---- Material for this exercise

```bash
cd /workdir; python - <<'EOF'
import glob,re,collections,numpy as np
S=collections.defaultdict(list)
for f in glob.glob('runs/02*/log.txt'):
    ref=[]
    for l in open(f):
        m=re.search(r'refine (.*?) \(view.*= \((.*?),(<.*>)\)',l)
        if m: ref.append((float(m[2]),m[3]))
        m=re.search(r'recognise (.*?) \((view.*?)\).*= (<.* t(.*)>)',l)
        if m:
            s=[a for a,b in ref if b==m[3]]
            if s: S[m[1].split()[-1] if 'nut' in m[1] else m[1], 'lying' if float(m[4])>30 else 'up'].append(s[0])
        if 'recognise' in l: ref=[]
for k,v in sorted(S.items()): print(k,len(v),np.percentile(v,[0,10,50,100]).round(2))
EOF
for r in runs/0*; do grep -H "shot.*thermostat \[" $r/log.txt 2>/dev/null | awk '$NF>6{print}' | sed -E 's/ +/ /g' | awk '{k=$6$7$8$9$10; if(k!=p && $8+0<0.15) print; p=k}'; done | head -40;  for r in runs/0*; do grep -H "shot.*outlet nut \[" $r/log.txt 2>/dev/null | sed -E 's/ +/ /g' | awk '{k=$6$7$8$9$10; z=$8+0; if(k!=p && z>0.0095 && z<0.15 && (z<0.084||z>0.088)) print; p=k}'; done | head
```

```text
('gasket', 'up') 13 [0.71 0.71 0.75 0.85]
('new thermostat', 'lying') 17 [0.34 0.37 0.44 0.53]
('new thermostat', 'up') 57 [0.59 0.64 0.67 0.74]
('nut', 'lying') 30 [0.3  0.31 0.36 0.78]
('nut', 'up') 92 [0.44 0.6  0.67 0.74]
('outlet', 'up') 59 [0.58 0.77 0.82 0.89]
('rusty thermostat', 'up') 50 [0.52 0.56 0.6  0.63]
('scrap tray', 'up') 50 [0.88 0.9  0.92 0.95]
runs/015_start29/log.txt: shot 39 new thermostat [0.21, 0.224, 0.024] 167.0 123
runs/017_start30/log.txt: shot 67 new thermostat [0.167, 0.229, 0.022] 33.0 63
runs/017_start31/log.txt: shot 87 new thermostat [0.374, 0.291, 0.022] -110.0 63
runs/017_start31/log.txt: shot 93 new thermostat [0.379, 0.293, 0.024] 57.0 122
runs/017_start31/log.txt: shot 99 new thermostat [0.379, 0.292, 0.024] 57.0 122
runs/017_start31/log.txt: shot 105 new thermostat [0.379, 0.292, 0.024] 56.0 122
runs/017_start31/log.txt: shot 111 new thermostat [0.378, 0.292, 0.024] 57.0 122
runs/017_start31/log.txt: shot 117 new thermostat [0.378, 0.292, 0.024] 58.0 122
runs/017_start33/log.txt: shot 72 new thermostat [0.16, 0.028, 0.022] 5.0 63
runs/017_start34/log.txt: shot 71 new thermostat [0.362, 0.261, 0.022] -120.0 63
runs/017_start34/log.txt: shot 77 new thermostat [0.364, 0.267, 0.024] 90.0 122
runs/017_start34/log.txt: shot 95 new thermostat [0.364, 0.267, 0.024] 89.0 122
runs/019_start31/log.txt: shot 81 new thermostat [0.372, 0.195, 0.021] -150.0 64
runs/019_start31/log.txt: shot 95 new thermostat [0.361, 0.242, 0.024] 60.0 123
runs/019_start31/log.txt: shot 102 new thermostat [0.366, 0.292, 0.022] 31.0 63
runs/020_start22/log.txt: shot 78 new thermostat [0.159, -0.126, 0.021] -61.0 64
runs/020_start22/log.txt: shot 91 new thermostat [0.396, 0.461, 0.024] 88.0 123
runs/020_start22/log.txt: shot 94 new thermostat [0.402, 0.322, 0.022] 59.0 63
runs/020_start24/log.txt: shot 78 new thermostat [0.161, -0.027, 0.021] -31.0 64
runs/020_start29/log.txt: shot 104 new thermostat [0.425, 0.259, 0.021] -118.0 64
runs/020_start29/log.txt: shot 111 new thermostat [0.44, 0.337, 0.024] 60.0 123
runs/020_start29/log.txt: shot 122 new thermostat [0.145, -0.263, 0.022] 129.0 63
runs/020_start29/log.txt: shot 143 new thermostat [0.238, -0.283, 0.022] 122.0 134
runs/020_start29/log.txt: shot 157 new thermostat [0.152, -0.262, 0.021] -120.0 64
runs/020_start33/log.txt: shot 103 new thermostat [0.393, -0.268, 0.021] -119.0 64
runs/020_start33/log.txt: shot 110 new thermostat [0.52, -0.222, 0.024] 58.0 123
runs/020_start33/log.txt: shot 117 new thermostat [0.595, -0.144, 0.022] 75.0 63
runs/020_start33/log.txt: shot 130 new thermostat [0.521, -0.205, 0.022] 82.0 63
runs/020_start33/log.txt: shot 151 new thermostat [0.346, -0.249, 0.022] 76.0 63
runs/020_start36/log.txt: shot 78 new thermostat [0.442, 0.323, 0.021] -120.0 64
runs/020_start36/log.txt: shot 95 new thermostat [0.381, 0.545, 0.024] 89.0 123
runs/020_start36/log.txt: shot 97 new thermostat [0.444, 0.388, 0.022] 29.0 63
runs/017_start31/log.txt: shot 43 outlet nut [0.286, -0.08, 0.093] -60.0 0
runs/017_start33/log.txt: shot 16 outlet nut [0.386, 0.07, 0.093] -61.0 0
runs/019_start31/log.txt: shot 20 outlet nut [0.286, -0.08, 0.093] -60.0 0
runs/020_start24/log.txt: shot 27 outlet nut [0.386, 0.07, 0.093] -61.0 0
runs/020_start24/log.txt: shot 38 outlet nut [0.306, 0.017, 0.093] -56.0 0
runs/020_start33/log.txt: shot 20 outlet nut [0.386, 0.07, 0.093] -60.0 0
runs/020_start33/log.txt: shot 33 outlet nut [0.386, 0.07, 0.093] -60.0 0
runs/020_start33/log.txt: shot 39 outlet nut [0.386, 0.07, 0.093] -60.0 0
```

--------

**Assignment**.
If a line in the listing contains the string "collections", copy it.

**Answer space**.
import glob,re,collections,numpy as np
S=collections.defaultdict(list)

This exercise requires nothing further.